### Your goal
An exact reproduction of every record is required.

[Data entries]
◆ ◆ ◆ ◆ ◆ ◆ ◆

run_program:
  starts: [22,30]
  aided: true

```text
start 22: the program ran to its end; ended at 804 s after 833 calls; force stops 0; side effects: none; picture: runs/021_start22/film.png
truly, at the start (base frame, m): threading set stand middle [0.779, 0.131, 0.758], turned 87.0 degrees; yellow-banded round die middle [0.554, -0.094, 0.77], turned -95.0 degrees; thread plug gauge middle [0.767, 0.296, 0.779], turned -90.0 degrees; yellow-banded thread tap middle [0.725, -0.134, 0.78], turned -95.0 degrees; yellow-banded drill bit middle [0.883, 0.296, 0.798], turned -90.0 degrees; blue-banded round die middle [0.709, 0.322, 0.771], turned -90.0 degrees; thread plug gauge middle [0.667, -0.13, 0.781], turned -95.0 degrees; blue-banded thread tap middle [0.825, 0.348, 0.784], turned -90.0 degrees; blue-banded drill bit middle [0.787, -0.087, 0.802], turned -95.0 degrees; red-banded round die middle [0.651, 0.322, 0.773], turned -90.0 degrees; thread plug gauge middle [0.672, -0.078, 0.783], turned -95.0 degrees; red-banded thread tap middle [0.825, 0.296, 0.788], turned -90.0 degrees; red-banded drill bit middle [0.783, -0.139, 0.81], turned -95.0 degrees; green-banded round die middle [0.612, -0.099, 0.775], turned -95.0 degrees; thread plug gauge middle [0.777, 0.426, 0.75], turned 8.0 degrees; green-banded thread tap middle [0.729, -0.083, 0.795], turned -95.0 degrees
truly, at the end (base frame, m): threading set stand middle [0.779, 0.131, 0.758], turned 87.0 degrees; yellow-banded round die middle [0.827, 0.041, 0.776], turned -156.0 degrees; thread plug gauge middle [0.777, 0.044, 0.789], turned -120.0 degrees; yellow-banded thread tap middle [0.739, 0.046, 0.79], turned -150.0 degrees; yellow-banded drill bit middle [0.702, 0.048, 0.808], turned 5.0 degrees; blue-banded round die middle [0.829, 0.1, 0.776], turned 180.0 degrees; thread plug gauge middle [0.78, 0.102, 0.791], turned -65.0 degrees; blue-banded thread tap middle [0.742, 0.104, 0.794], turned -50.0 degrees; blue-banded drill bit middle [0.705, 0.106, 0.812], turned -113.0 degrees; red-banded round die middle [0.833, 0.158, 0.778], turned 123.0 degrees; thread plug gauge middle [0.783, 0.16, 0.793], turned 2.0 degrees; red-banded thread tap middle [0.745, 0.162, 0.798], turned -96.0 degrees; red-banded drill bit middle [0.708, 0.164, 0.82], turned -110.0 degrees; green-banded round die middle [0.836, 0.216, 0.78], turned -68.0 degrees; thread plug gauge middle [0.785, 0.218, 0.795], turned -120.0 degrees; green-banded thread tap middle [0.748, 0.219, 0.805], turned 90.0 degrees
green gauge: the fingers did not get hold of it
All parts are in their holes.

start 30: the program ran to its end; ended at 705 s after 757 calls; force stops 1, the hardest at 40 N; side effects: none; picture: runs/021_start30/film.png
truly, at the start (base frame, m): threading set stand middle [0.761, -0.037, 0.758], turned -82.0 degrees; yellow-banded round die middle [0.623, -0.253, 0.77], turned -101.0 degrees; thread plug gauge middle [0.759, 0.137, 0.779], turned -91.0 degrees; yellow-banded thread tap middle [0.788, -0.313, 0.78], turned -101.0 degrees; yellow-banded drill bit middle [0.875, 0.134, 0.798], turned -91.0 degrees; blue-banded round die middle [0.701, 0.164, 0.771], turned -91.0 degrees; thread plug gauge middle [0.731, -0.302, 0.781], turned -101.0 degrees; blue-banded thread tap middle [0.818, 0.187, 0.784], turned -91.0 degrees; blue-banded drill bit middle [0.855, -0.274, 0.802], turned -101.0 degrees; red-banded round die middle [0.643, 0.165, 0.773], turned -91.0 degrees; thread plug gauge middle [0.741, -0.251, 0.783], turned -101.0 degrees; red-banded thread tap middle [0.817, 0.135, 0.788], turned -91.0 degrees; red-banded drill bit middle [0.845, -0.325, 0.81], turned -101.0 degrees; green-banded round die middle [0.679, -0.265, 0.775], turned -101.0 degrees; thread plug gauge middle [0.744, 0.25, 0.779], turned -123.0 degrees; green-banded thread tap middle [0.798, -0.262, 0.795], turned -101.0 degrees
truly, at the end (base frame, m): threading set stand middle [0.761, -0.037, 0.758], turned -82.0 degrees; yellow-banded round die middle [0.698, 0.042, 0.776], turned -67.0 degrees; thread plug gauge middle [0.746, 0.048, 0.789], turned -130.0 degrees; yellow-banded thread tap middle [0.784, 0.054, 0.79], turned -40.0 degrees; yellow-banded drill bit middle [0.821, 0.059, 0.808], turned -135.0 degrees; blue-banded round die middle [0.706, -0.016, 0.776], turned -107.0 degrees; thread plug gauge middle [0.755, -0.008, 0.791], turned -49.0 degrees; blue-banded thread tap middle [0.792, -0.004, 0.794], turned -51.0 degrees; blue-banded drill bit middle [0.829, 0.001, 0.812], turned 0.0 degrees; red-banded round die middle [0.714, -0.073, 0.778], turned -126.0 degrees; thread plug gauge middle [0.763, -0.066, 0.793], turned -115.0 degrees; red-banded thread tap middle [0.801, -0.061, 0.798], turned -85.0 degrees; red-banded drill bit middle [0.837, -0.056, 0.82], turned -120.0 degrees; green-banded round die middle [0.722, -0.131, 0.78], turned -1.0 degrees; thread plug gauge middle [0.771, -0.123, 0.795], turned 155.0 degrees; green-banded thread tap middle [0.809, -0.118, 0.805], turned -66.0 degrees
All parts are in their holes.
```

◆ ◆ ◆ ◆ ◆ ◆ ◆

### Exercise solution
run_program:
  starts: [22,30]
  aided: true

```text
start 22: the program ran to its end; ended at 804 s after 833 calls; force stops 0; side effects: none; picture: runs/021_start22/film.png
truly, at the start (base frame, m): threading set stand middle [0.779, 0.131, 0.758], turned 87.0 degrees; yellow-banded round die middle [0.554, -0.094, 0.77], turned -95.0 degrees; thread plug gauge middle [0.767, 0.296, 0.779], turned -90.0 degrees; yellow-banded thread tap middle [0.725, -0.134, 0.78], turned -95.0 degrees; yellow-banded drill bit middle [0.883, 0.296, 0.798], turned -90.0 degrees; blue-banded round die middle [0.709, 0.322, 0.771], turned -90.0 degrees; thread plug gauge middle [0.667, -0.13, 0.781], turned -95.0 degrees; blue-banded thread tap middle [0.825, 0.348, 0.784], turned -90.0 degrees; blue-banded drill bit middle [0.787, -0.087, 0.802], turned -95.0 degrees; red-banded round die middle [0.651, 0.322, 0.773], turned -90.0 degrees; thread plug gauge middle [0.672, -0.078, 0.783], turned -95.0 degrees; red-banded thread tap middle [0.825, 0.296, 0.788], turned -90.0 degrees; red-banded drill bit middle [0.783, -0.139, 0.81], turned -95.0 degrees; green-banded round die middle [0.612, -0.099, 0.775], turned -95.0 degrees; thread plug gauge middle [0.777, 0.426, 0.75], turned 8.0 degrees; green-banded thread tap middle [0.729, -0.083, 0.795], turned -95.0 degrees
truly, at the end (base frame, m): threading set stand middle [0.779, 0.131, 0.758], turned 87.0 degrees; yellow-banded round die middle [0.827, 0.041, 0.776], turned -156.0 degrees; thread plug gauge middle [0.777, 0.044, 0.789], turned -120.0 degrees; yellow-banded thread tap middle [0.739, 0.046, 0.79], turned -150.0 degrees; yellow-banded drill bit middle [0.702, 0.048, 0.808], turned 5.0 degrees; blue-banded round die middle [0.829, 0.1, 0.776], turned 180.0 degrees; thread plug gauge middle [0.78, 0.102, 0.791], turned -65.0 degrees; blue-banded thread tap middle [0.742, 0.104, 0.794], turned -50.0 degrees; blue-banded drill bit middle [0.705, 0.106, 0.812], turned -113.0 degrees; red-banded round die middle [0.833, 0.158, 0.778], turned 123.0 degrees; thread plug gauge middle [0.783, 0.16, 0.793], turned 2.0 degrees; red-banded thread tap middle [0.745, 0.162, 0.798], turned -96.0 degrees; red-banded drill bit middle [0.708, 0.164, 0.82], turned -110.0 degrees; green-banded round die middle [0.836, 0.216, 0.78], turned -68.0 degrees; thread plug gauge middle [0.785, 0.218, 0.795], turned -120.0 degrees; green-banded thread tap middle [0.748, 0.219, 0.805], turned 90.0 degrees
green gauge: the fingers did not get hold of it
All parts are in their holes.

start 30: the program ran to its end; ended at 705 s after 757 calls; force stops 1, the hardest at 40 N; side effects: none; picture: runs/021_start30/film.png
truly, at the start (base frame, m): threading set stand middle [0.761, -0.037, 0.758], turned -82.0 degrees; yellow-banded round die middle [0.623, -0.253, 0.77], turned -101.0 degrees; thread plug gauge middle [0.759, 0.137, 0.779], turned -91.0 degrees; yellow-banded thread tap middle [0.788, -0.313, 0.78], turned -101.0 degrees; yellow-banded drill bit middle [0.875, 0.134, 0.798], turned -91.0 degrees; blue-banded round die middle [0.701, 0.164, 0.771], turned -91.0 degrees; thread plug gauge middle [0.731, -0.302, 0.781], turned -101.0 degrees; blue-banded thread tap middle [0.818, 0.187, 0.784], turned -91.0 degrees; blue-banded drill bit middle [0.855, -0.274, 0.802], turned -101.0 degrees; red-banded round die middle [0.643, 0.165, 0.773], turned -91.0 degrees; thread plug gauge middle [0.741, -0.251, 0.783], turned -101.0 degrees; red-banded thread tap middle [0.817, 0.135, 0.788], turned -91.0 degrees; red-banded drill bit middle [0.845, -0.325, 0.81], turned -101.0 degrees; green-banded round die middle [0.679, -0.265, 0.775], turned -101.0 degrees; thread plug gauge middle [0.744, 0.25, 0.779], turned -123.0 degrees; green-banded thread tap middle [0.798, -0.262, 0.795], turned -101.0 degrees
truly, at the end (base frame, m): threading set stand middle [0.761, -0.037, 0.758], turned -82.0 degrees; yellow-banded round die middle [0.698, 0.042, 0.776], turned -67.0 degrees; thread plug gauge middle [0.746, 0.048, 0.789], turned -130.0 degrees; yellow-banded thread tap middle [0.784, 0.054, 0.79], turned -40.0 degrees; yellow-banded drill bit middle [0.821, 0.059, 0.808], turned -135.0 degrees; blue-banded round die middle [0.706, -0.016, 0.776], turned -107.0 degrees; thread plug gauge middle [0.755, -0.008, 0.791], turned -49.0 degrees; blue-banded thread tap middle [0.792, -0.004, 0.794], turned -51.0 degrees; blue-banded drill bit middle [0.829, 0.001, 0.812], turned 0.0 degrees; red-banded round die middle [0.714, -0.073, 0.778], turned -126.0 degrees; thread plug gauge middle [0.763, -0.066, 0.793], turned -115.0 degrees; red-banded thread tap middle [0.801, -0.061, 0.798], turned -85.0 degrees; red-banded drill bit middle [0.837, -0.056, 0.82], turned -120.0 degrees; green-banded round die middle [0.722, -0.131, 0.78], turned -1.0 degrees; thread plug gauge middle [0.771, -0.123, 0.795], turned 155.0 degrees; green-banded thread tap middle [0.809, -0.118, 0.805], turned -66.0 degrees
All parts are in their holes.
```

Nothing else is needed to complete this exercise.